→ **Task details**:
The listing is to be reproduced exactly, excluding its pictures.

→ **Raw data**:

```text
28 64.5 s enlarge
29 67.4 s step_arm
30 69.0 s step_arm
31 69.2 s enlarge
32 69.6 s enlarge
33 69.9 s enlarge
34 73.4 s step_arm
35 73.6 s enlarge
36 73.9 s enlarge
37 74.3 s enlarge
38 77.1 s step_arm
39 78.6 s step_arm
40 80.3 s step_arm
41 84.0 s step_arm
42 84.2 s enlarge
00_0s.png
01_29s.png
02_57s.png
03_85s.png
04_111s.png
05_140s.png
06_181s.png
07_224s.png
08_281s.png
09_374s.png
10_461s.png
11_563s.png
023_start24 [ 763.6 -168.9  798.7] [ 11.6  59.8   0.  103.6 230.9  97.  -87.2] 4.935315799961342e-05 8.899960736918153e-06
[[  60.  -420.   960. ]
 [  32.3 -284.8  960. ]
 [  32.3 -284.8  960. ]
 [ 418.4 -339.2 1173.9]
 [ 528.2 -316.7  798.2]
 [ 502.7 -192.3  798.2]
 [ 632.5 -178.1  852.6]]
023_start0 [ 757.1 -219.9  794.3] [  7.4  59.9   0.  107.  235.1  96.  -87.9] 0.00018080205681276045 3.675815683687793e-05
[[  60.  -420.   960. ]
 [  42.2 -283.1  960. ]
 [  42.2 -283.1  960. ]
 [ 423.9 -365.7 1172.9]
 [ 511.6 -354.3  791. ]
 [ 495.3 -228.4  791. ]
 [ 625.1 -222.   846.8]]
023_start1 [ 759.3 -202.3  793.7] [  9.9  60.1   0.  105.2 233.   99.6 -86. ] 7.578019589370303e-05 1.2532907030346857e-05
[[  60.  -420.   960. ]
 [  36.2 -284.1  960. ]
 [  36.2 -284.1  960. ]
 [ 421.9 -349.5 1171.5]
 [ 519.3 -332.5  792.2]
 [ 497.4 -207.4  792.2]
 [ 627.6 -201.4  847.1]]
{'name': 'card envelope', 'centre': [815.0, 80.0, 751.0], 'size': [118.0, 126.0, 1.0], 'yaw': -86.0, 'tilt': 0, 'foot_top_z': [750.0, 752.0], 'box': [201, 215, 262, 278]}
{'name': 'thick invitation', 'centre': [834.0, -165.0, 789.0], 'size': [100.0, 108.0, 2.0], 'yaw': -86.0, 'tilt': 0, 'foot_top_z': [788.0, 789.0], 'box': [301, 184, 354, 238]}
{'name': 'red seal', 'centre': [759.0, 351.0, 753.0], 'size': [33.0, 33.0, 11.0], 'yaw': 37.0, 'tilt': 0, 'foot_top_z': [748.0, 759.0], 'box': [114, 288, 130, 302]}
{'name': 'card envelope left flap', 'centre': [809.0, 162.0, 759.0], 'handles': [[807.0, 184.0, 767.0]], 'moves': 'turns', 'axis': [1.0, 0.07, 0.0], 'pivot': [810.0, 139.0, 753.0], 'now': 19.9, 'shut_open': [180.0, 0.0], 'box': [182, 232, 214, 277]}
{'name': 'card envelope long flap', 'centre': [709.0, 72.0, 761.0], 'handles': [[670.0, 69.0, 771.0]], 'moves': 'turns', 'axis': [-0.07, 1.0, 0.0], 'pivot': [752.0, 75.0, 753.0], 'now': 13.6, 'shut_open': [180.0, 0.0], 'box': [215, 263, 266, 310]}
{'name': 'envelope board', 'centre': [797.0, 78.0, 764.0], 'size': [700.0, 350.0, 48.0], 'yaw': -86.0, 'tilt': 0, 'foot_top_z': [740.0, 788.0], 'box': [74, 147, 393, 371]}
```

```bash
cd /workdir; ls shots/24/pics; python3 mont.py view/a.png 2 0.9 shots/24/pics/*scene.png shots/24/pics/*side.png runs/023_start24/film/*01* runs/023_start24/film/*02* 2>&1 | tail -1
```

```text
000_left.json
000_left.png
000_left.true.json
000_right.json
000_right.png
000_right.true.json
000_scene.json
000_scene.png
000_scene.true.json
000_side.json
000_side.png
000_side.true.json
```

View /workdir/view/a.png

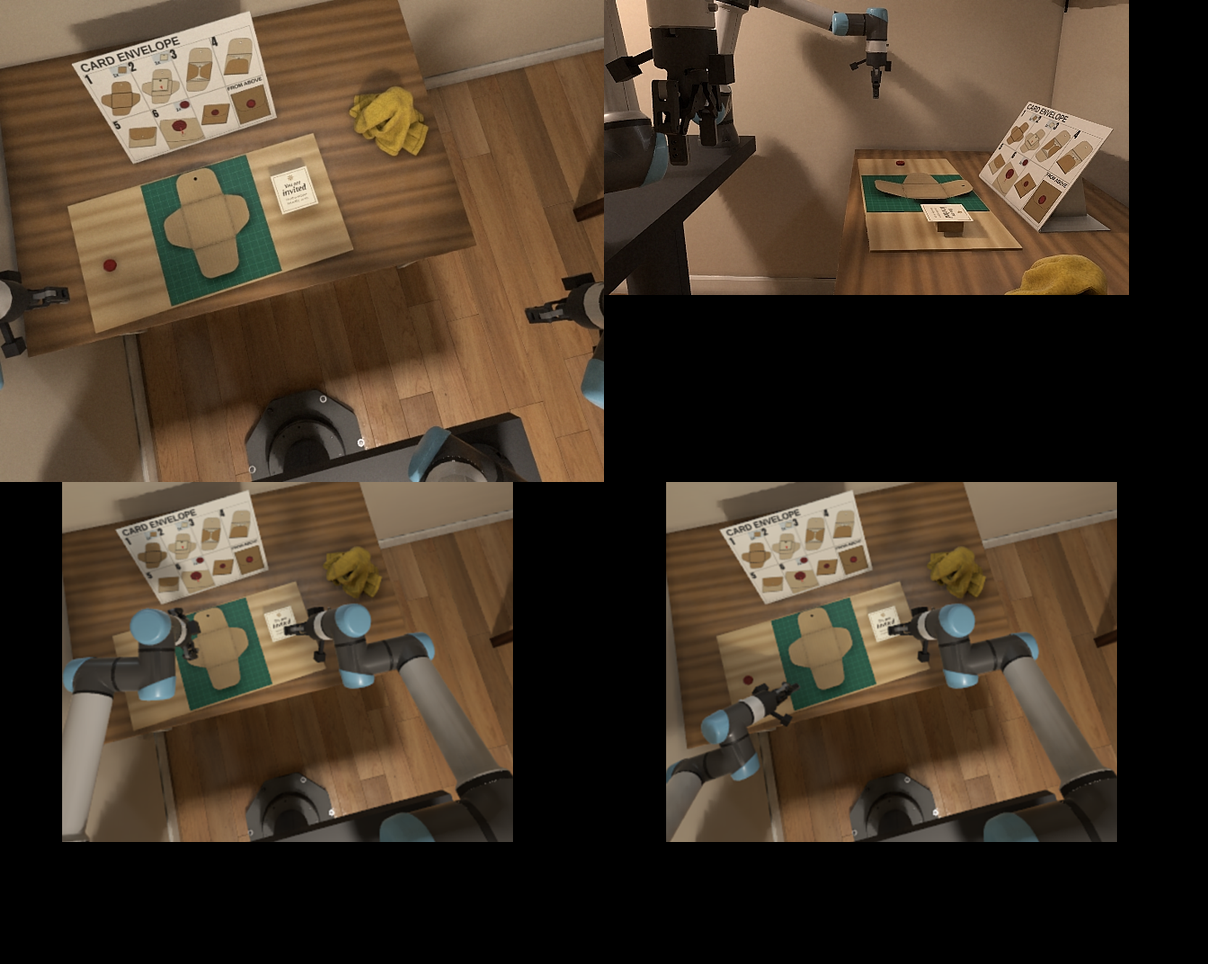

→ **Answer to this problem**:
```text
28 64.5 s enlarge
29 67.4 s step_arm
30 69.0 s step_arm
31 69.2 s enlarge
32 69.6 s enlarge
33 69.9 s enlarge
34 73.4 s step_arm
35 73.6 s enlarge
36 73.9 s enlarge
37 74.3 s enlarge
38 77.1 s step_arm
39 78.6 s step_arm
40 80.3 s step_arm
41 84.0 s step_arm
42 84.2 s enlarge
00_0s.png
01_29s.png
02_57s.png
03_85s.png
04_111s.png
05_140s.png
06_181s.png
07_224s.png
08_281s.png
09_374s.png
10_461s.png
11_563s.png
023_start24 [ 763.6 -168.9  798.7] [ 11.6  59.8   0.  103.6 230.9  97.  -87.2] 4.935315799961342e-05 8.899960736918153e-06
[[  60.  -420.   960. ]
 [  32.3 -284.8  960. ]
 [  32.3 -284.8  960. ]
 [ 418.4 -339.2 1173.9]
 [ 528.2 -316.7  798.2]
 [ 502.7 -192.3  798.2]
 [ 632.5 -178.1  852.6]]
023_start0 [ 757.1 -219.9  794.3] [  7.4  59.9   0.  107.  235.1  96.  -87.9] 0.00018080205681276045 3.675815683687793e-05
[[  60.  -420.   960. ]
 [  42.2 -283.1  960. ]
 [  42.2 -283.1  960. ]
 [ 423.9 -365.7 1172.9]
 [ 511.6 -354.3  791. ]
 [ 495.3 -228.4  791. ]
 [ 625.1 -222.   846.8]]
023_start1 [ 759.3 -202.3  793.7] [  9.9  60.1   0.  105.2 233.   99.6 -86. ] 7.578019589370303e-05 1.2532907030346857e-05
[[  60.  -420.   960. ]
 [  36.2 -284.1  960. ]
 [  36.2 -284.1  960. ]
 [ 421.9 -349.5 1171.5]
 [ 519.3 -332.5  792.2]
 [ 497.4 -207.4  792.2]
 [ 627.6 -201.4  847.1]]
{'name': 'card envelope', 'centre': [815.0, 80.0, 751.0], 'size': [118.0, 126.0, 1.0], 'yaw': -86.0, 'tilt': 0, 'foot_top_z': [750.0, 752.0], 'box': [201, 215, 262, 278]}
{'name': 'thick invitation', 'centre': [834.0, -165.0, 789.0], 'size': [100.0, 108.0, 2.0], 'yaw': -86.0, 'tilt': 0, 'foot_top_z': [788.0, 789.0], 'box': [301, 184, 354, 238]}
{'name': 'red seal', 'centre': [759.0, 351.0, 753.0], 'size': [33.0, 33.0, 11.0], 'yaw': 37.0, 'tilt': 0, 'foot_top_z': [748.0, 759.0], 'box': [114, 288, 130, 302]}
{'name': 'card envelope left flap', 'centre': [809.0, 162.0, 759.0], 'handles': [[807.0, 184.0, 767.0]], 'moves': 'turns', 'axis': [1.0, 0.07, 0.0], 'pivot': [810.0, 139.0, 753.0], 'now': 19.9, 'shut_open': [180.0, 0.0], 'box': [182, 232, 214, 277]}
{'name': 'card envelope long flap', 'centre': [709.0, 72.0, 761.0], 'handles': [[670.0, 69.0, 771.0]], 'moves': 'turns', 'axis': [-0.07, 1.0, 0.0], 'pivot': [752.0, 75.0, 753.0], 'now': 13.6, 'shut_open': [180.0, 0.0], 'box': [215, 263, 266, 310]}
{'name': 'envelope board', 'centre': [797.0, 78.0, 764.0], 'size': [700.0, 350.0, 48.0], 'yaw': -86.0, 'tilt': 0, 'foot_top_z': [740.0, 788.0], 'box': [74, 147, 393, 371]}
```

```bash
cd /workdir; ls shots/24/pics; python3 mont.py view/a.png 2 0.9 shots/24/pics/*scene.png shots/24/pics/*side.png runs/023_start24/film/*01* runs/023_start24/film/*02* 2>&1 | tail -1
```

```text
000_left.json
000_left.png
000_left.true.json
000_right.json
000_right.png
000_right.true.json
000_scene.json
000_scene.png
000_scene.true.json
000_side.json
000_side.png
000_side.true.json
```

View /workdir/view/a.png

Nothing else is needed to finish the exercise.